Dari Kantong Petani ke Amplop Sekjen PSI yang Juga Menhut? KPK Usut Dugaan Dana Izin HP

Intime – Komisi Pemberantasan Korupsi (KPK) menduga amplop yang diberikan Bupati Kuantan Singingi (Kuansing) nonaktif, Suhardiman Amby (SA), kepada Menteri Kehutanan Raja Juli Antoni berasal dari pungutan terhadap 914 petani anggota koperasi unit desa (KUD). Dana tersebut diduga dihimpun untuk mengurus pelepasan kawasan Hutan Produksi Terbatas (HPT) seluas 1.828 hektare di Kuansing.

Juru Bicara KPK Budi Prasetyo mengatakan dugaan tersebut masih didalami penyidik sebagai bagian dari pengembangan perkara korupsi yang menjerat Suhardiman.

“Uang dalam amplop diduga berasal dari pungutan anggota KUD yang jumlahnya lebih dari 900 orang untuk pengurusan sekitar 1.800 hektare kawasan hutan di Kuansing. Itu masih kami dalami dalam proses penyidikan,” kata Budi di Gedung Merah Putih KPK, Rabu (8/7).

Menurut Budi, informasi awal mengenai asal-usul dana itu diperoleh dari keterangan Suhardiman. Namun, KPK menegaskan tidak akan hanya mengandalkan pengakuan tersangka dan akan menguji seluruh keterangan melalui alat bukti lain.

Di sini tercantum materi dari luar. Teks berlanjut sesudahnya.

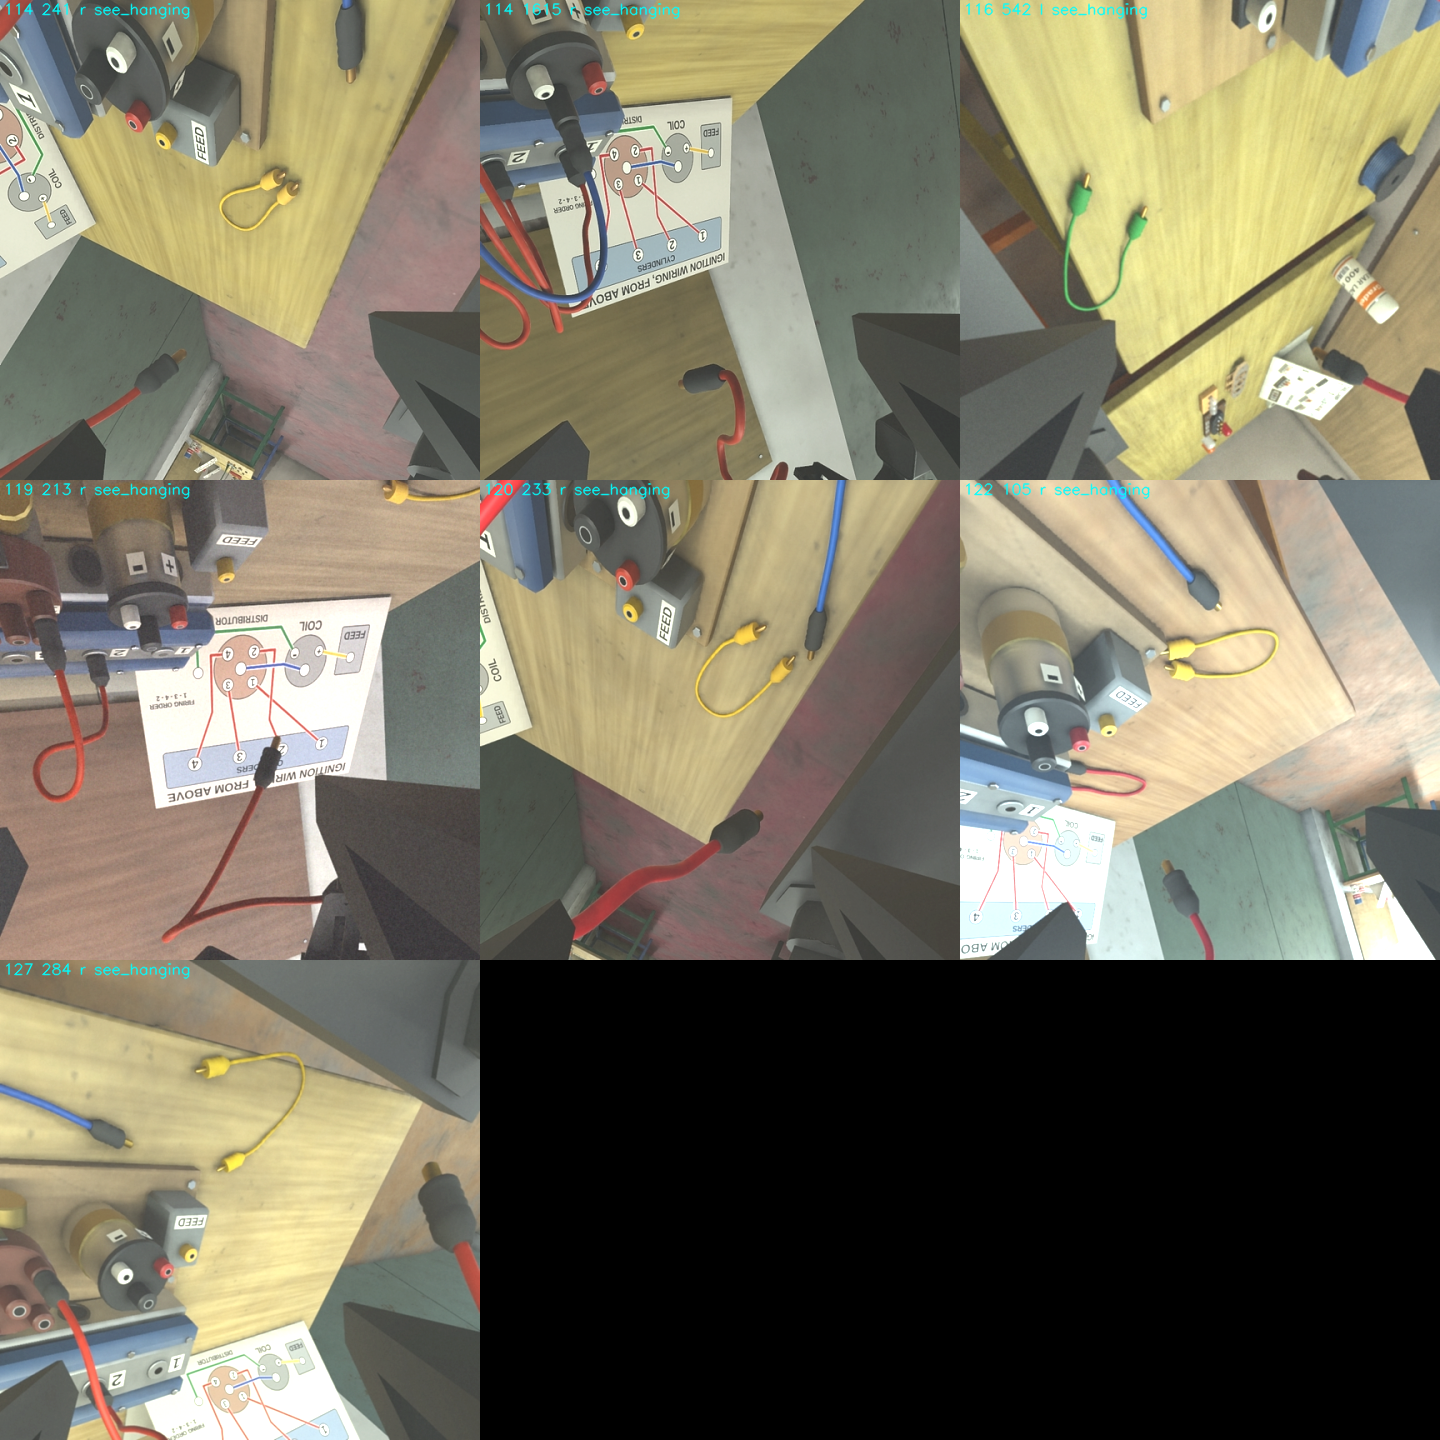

“Kami akan memastikan detail jumlah uang, pecahannya, serta tujuan pemberian amplop tersebut agar seluruh konstruksi perkaranya benar-benar kuat,” ujarnya.

Dalam pengembangan perkara, KPK juga mengungkap dugaan pemotongan sisa hasil usaha (SHU) milik anggota KUD. Pelaksana Tugas Direktur Penyidikan KPK Achmad Taufik Husein menyebut sebagian hak para petani diduga dipotong untuk membiayai pengurusan pelepasan kawasan HPT.

“SHU para petani diduga dipotong hingga setengahnya untuk kepentingan pengurusan pelepasan kawasan hutan. Penghasilan petani yang hanya ratusan ribu rupiah per bulan diduga ikut menjadi sumber dana tersebut,” kata Taufik.

Penyidik kini menelusuri dugaan aliran dana itu karena pemerintah daerah memiliki kewenangan memberikan rekomendasi teknis, sementara keputusan pelepasan kawasan hutan berada di tangan Kementerian Kehutanan.

Sementara itu, Menteri Kehutanan Raja Juli Antoni mengakui Suhardiman pernah meninggalkan sebuah amplop di kantornya usai audiensi pada 2 Juni 2026. Namun, ia menegaskan amplop tersebut telah dikembalikan pada 12 Juni 2026 dan tidak pernah memengaruhi penerbitan izin pelepasan kawasan HPT.

Raja Juli juga telah melaporkan penolakan gratifikasi tersebut kepada KPK sebagai bentuk kepatuhan terhadap ketentuan antikorupsi.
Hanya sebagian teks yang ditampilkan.